A Torque on Conventional Magnetic Wisdom
July 23, 2019 | University of Illinois College of EngineeringEstimated reading time: 7 minutes
Physicists at the University of Illinois at Urbana-Champaign have observed a magnetic phenomenon called the "anomalous spin-orbit torque" (ASOT) for the first time. Professor Virginia Lorenz and graduate student Wenrui Wang, now graduated and employed as an industry scientist, made this observation, demonstrating that there exists competition between what is known as spin-orbit coupling and the alignment of an electron spin to the magnetization. This can be thought of as analogous to the anomalous Hall effect (AHE).
For a long time now, physicists have known about interesting phenomena such as the AHE in which spins of a certain species accumulate on a film edge. Their accumulations are detectable with electric measurements. This type of experiment requires the magnetization of the film to point perpendicular to the plane of the film. In fact, the Hall effect and similar experiments such as the AHE in the past all use an applied magnetic field (for non-magnetic samples) or the magnetization of the film (for magnetic samples), always perpendicular to the plane of the film.
Effects like the AHE had not been found for magnetizations that point in-plane, until now.
By taking advantage of the magneto-optic Kerr effect (MOKE), which can probe the magnetization near the surface of a magnetic sample, Wang and Lorenz demonstrated that an electrical current modifies the magnetization near the surface of a ferromagnetic sample to point in a direction different from the magnetization of the interior of the sample. It is not necessarily strange that the magnetization near the surface can differ from that in the interior, as evidenced by previous experiments in spin-orbit torque. However, the Illinois researchers used a purely ferromagnetic film, whereas past experiments in spin-orbit torque combined ferromagnets with metals that have a property called "spin-orbit coupling."
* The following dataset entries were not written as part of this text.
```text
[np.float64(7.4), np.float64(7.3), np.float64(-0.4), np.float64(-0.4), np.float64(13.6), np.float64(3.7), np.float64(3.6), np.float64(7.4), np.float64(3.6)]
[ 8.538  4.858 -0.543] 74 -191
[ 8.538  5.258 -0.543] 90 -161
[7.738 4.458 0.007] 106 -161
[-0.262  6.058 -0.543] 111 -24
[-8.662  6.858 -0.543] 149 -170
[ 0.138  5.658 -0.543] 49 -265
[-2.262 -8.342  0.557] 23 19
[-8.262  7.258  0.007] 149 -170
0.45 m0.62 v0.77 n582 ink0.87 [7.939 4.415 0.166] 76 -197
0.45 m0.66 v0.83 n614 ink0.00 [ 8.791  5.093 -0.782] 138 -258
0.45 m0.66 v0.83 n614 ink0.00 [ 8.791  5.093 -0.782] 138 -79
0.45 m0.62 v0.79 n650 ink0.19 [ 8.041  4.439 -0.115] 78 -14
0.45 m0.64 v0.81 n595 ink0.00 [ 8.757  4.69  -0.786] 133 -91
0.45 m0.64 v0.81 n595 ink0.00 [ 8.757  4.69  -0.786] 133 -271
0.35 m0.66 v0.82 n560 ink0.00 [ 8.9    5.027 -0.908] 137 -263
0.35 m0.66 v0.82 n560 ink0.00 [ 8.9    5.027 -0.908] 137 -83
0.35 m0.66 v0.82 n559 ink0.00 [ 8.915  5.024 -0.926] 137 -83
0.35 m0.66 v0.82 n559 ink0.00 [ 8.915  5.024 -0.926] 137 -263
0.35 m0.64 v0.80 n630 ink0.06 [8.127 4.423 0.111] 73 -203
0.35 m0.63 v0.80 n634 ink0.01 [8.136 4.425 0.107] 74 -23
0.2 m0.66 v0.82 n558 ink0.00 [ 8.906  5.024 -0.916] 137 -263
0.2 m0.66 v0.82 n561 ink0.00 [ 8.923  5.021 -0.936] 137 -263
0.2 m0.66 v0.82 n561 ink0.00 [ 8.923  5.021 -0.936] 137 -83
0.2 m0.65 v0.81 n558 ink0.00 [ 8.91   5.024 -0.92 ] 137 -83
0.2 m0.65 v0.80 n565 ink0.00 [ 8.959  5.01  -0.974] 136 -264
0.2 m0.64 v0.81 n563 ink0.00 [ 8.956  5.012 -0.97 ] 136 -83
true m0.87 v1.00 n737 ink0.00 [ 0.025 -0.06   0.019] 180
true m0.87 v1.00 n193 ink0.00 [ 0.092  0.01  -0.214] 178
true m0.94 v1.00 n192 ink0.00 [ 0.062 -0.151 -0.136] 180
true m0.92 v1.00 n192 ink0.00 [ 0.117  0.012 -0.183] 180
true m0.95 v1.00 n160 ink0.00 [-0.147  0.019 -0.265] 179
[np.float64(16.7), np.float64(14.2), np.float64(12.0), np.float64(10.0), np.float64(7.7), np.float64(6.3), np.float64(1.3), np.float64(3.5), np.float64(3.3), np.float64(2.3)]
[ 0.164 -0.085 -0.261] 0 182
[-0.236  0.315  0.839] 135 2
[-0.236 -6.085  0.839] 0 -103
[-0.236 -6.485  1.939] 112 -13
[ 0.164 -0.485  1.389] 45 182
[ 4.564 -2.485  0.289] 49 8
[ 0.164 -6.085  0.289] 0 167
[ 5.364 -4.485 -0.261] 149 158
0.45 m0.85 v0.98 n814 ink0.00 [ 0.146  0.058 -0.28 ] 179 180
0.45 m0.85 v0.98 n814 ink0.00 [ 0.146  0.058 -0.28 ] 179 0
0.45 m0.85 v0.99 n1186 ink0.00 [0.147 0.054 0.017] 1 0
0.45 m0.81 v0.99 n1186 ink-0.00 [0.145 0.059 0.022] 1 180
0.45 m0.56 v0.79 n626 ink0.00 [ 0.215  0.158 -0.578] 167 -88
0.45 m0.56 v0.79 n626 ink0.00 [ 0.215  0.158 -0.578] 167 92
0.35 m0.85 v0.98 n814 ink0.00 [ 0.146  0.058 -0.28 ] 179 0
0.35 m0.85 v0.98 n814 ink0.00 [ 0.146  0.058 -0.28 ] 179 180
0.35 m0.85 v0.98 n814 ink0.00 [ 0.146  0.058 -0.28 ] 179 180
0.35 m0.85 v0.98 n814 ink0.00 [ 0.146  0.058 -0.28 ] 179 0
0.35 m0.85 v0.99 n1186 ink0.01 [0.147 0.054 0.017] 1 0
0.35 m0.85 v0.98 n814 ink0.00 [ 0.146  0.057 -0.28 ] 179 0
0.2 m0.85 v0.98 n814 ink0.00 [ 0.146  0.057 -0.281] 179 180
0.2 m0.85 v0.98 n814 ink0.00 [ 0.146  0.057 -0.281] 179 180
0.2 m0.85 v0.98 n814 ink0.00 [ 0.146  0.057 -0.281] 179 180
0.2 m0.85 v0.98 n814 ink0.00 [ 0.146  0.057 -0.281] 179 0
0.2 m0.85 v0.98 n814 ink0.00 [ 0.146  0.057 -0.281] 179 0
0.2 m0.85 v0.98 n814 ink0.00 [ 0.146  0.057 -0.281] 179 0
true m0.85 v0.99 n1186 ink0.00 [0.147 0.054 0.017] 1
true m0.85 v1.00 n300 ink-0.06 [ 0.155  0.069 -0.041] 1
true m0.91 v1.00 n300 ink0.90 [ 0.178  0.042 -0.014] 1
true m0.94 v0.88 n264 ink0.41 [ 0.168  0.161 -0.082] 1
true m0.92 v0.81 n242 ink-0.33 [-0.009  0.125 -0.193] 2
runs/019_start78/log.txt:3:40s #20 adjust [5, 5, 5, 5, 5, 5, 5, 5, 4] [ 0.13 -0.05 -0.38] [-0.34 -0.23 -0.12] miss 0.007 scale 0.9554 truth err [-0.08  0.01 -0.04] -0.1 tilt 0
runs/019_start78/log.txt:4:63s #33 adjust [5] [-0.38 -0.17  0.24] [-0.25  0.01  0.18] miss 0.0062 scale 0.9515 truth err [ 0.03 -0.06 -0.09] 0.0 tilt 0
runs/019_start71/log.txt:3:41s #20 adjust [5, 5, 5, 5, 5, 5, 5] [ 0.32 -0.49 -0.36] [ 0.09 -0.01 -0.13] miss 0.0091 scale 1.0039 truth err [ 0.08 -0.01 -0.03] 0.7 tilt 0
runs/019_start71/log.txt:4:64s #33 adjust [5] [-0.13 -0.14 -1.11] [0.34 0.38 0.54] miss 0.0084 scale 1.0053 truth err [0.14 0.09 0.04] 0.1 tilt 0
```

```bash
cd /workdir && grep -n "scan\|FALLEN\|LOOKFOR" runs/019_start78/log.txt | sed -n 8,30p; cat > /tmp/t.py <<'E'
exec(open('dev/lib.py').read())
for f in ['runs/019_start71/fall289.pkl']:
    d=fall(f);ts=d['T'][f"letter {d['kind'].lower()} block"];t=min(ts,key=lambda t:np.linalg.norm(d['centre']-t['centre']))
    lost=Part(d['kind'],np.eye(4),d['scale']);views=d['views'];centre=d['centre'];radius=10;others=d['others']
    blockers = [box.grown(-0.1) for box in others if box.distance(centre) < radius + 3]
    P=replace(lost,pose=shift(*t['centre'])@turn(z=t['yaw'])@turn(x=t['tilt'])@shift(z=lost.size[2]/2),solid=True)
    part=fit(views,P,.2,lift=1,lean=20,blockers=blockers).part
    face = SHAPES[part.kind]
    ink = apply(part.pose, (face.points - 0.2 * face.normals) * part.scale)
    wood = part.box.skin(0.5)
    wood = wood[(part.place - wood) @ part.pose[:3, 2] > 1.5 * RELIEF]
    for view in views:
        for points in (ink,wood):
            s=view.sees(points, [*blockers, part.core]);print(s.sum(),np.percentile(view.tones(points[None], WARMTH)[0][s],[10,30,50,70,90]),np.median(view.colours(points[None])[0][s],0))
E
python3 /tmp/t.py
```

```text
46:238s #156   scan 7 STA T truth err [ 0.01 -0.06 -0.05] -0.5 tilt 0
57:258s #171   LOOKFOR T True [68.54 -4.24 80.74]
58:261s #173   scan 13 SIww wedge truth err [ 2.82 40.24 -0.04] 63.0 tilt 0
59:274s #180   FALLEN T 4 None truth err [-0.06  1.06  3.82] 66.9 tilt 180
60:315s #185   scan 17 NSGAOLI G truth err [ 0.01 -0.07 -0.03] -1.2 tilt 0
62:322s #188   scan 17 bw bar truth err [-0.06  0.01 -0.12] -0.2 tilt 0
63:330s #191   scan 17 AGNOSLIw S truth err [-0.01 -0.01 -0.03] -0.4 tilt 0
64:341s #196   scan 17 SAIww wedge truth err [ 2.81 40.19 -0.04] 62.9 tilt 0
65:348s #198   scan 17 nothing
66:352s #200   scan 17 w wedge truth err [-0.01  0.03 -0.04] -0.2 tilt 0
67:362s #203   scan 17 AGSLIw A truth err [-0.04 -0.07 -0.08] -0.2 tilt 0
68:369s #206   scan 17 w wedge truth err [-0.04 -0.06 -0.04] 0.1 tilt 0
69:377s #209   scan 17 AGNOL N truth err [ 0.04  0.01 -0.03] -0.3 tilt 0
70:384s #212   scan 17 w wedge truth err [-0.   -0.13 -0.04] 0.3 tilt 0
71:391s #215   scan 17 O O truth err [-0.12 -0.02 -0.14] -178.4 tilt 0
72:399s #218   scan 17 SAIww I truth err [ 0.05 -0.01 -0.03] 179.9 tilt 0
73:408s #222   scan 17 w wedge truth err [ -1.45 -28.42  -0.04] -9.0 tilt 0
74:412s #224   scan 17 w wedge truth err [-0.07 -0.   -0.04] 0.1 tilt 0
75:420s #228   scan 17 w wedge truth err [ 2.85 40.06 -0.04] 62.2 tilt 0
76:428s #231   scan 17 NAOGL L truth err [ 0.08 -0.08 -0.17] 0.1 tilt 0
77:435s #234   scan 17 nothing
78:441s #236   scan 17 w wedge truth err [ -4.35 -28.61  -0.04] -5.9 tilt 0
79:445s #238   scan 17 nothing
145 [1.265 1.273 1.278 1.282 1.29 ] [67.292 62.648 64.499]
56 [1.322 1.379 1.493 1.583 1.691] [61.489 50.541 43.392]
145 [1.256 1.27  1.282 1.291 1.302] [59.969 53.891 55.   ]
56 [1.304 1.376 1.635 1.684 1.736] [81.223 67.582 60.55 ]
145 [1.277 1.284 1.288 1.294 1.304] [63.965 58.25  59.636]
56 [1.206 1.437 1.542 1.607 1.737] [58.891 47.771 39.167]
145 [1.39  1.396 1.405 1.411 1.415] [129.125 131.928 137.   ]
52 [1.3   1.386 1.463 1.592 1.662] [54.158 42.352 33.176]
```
This discovery has implications for energy-efficient magnetic-memory technology.
Magnetism & conventional spin-orbit torque
Magnetism is ubiquitous--we use it every day, for example, to stick papers to a refrigerator door or to ensure that our phone chargers do not detach prematurely.
Microscopically, magnetism arises from a collection of electrons, which all have a property known as spin. Spin is one source of angular momentum for electrons and its "movement" can be likened to how toy tops spin--though in actuality, in quantum mechanics, the motion of spin does not resemble anything in classical mechanics. For electrons, spin comes in two species, formally called up spin and down spin. Depending on how the spins collectively point, a material might be ferromagnetic, having neighboring electron spins all pointing in the same direction, or antiferromagnetic, having neighboring electron spins pointing in opposite directions. These are just two of several types of magnetism.
But what happens when magnetism is combined with other phenomena such as spin-orbit coupling?
Lorenz notes, "There is an entire family of effects that are generated from simply running an electric current through a sample and having the spins separate. The anomalous Hall effect occurs in thin ferromagnetic films and is seen as the accumulation of spins on the edges of the sample. If the magnetization points out of the plane of the film--that is, perpendicular to the plane of the sample surface--and a current flows perpendicular to the magnetization, then accumulations of spins can be seen. But this happens only if the ferromagnetic film also has spin-orbit coupling."
Spin-orbit coupling causes the spin species--up or down--to move strictly in certain directions. As a simplistic model, from the point of view of electrons moving through a film, they can scatter to the left or right if something interrupts their movement. Interestingly, the spins are sorted based on the direction that an electron moves. If the left-scattered electrons have spin up, then the right-scattered electrons must have spin down and vice versa.
Ultimately, this leads to up spins accumulating on one edge of the film and down spins accumulating on the opposite edge.
Conventional spin-orbit torque (SOT) has been found in bilayer structures of a ferromagnetic film adjacent to a metal with spin-orbit coupling.
Lorenz points out, "In the past, this has always happened with two layers. You need not just a ferromagnet, but also some source for the spins to separate to induce a change in the ferromagnet itself."
If a current flows through the spin-orbit coupled metal, the up and down spins separate like in the AHE. One of those spin species will accumulate at the interface where the ferromagnet and the metal meet. The presence of those spins affects the magnetization in the ferromagnet near the interface by tilting the spins there.
Lorenz continues, "It was always assumed--or at least not investigated heavily--that we need these metals with a strong spin-orbit coupling to even see a change in the ferromagnet."
The results of Wang and Lorenz's experiment now directly challenge this assumption.